WASHINGTON – The federal debt ceiling has caused headaches for decades. Now, House Democrats are considering the value of doing away with it altogether.

“The debt ceiling has become a political weapon used to extract concessions, or more recently, simply score political points,” Louise Sheiner of the Brookings Institution told the House Committee on the Budget Wednesday. 

Last December, amid a protracted fight over government funding and Democrats’ Build Back Better plan, 209 House Republicans and 49 Senate Republicans voted against raising the debt ceiling. 

“America is one of the few countries in the world that has a debt limit, and none of them go through the crisis we do,” said House Majority Leader Steny Hoyer (D-Md.). He added, “Weaponization of the debt limit puts our country at risk.”

OK, I’ll bite. What’s the debt limit?

The national debt is really a collection of interest-bearing bonds issued by the U.S. Treasury, commonly known as “Treasuries,” and can be purchased here by anyone with at least $100 to invest. 

Roughly one-third of these bonds are held by governments, investors and sovereign wealth funds outside of the U.S. Twenty-six percent are owned by government agencies. The rest is held by U.S. citizens, banks and corporations.

Treasury bonds are regarded as the safest investment in the world. The thinking goes: the U.S. is a currency-issuing government, and there is nothing preventing it from creating new dollars to pay off its debt. By definition, it should always have enough dollars to pay off its loans because it can just make more. Therefore, the risk to the bondholder of not being paid back is zero.

But the federal government is legally only allowed to take on so much debt at a time. The cap — currently set near $31.4 trillion — is known as the “debt ceiling.” If U.S. debt exceeds that ceiling without an extension from Congress, the Treasury will have to stop making basic payments. 

“The debt ceiling is not the amount of money we can spend… it’s the amount we already owe,” said Rep. John Yarmuth (D-Ky.). “You cannot reduce the national debt by failing to raise the debt ceiling, and we have a hundred years of evidence of that.”

The price that lenders are willing to pay for Treasury Bonds directly affects all other interest rates. Defaulting on government debt would quickly send bond prices into disarray. Stocks, commodities, property values and savings accounts in the U.S. could all be put in jeopardy.

To avoid defaulting on debt payments, the government would need to immediately slash spending by 40%, according to a committee report. 

“This would include payments to Social Security, Medicare, Medicaid, nutrition benefits, military salaries and retirement, defense contractors, law enforcement, unemployment insurance and others,” the report states. 

The report goes on to claim that even a short default would be felt for years. “Families would suffer from lost benefits and increased prices, and markets would likely take years to restabilize. Simulations predict that a brief default would lead to millions of jobs lost, with Great Recession-levels of job loss projected in a long impasse.”

Babies and Bath Water

“Debt limit negotiations [have] given us real checks on government spending,” Rep. Jason Smith (R-Mo.) said. “If the debt limit didn’t exist, or was raised to a gazillion dollars, as the chairman has suggested in the past, Washington Democrats would spend without end.”
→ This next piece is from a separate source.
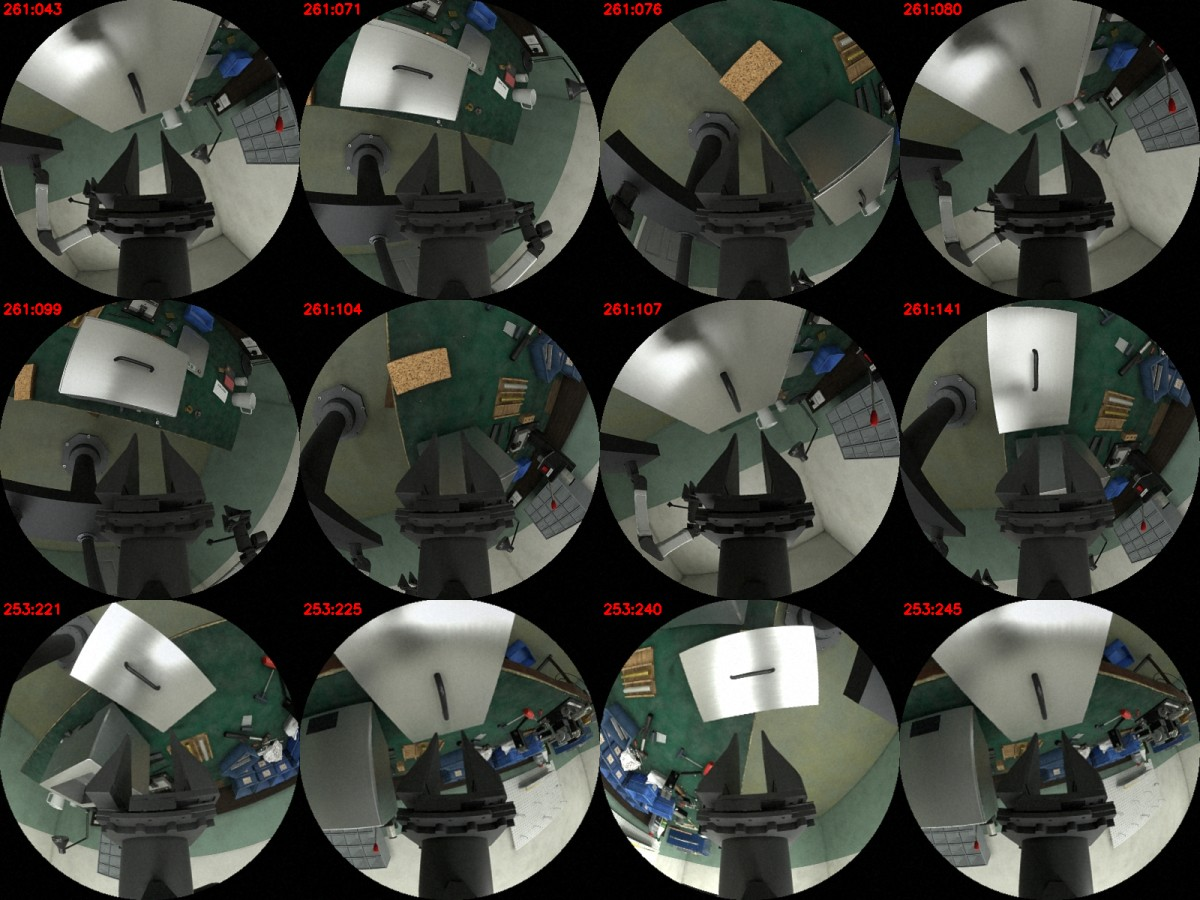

The ceiling has been raised or suspended many times, under both Republican and Democratic Congressional majorities.

Smith cited rampant inflation, which he claimed is more pronounced in rural areas, as an example of why Congress needs a cap on spending.

“This would severely undermine, if not destroy, the power of the purse… It would let Congress take credit for spending without being accountable for the debt it creates,” Smith said.

Former Office of Management and Budget Director Mick Mulvaney, who served as President Trump’s acting chief of staff from 2019 until 2020, argued that the debt limit rule was “not broken,” pointing out it facilitated necessary conversations.

“How often would you, as members of Congress, be talking about the debt and the deficit if not for the debt ceiling? I can’t remember it ever coming up on the floor of the house when we were there [other than ceiling discussions],” said Mulvaney, previously a four-term member of Congress from South Carolina.

Hoyer called the debt limit “dangerous” and “such a tempting hostage.”

“The serious threat of a potential default in 2011 caused Standard & Poor’s to downgrade America’s credit rating for the first time, based on its assessment that our political dysfunction could inadvertently trigger a financial catastrophe,” Hoyer said. “Sadly, I share that assessment.”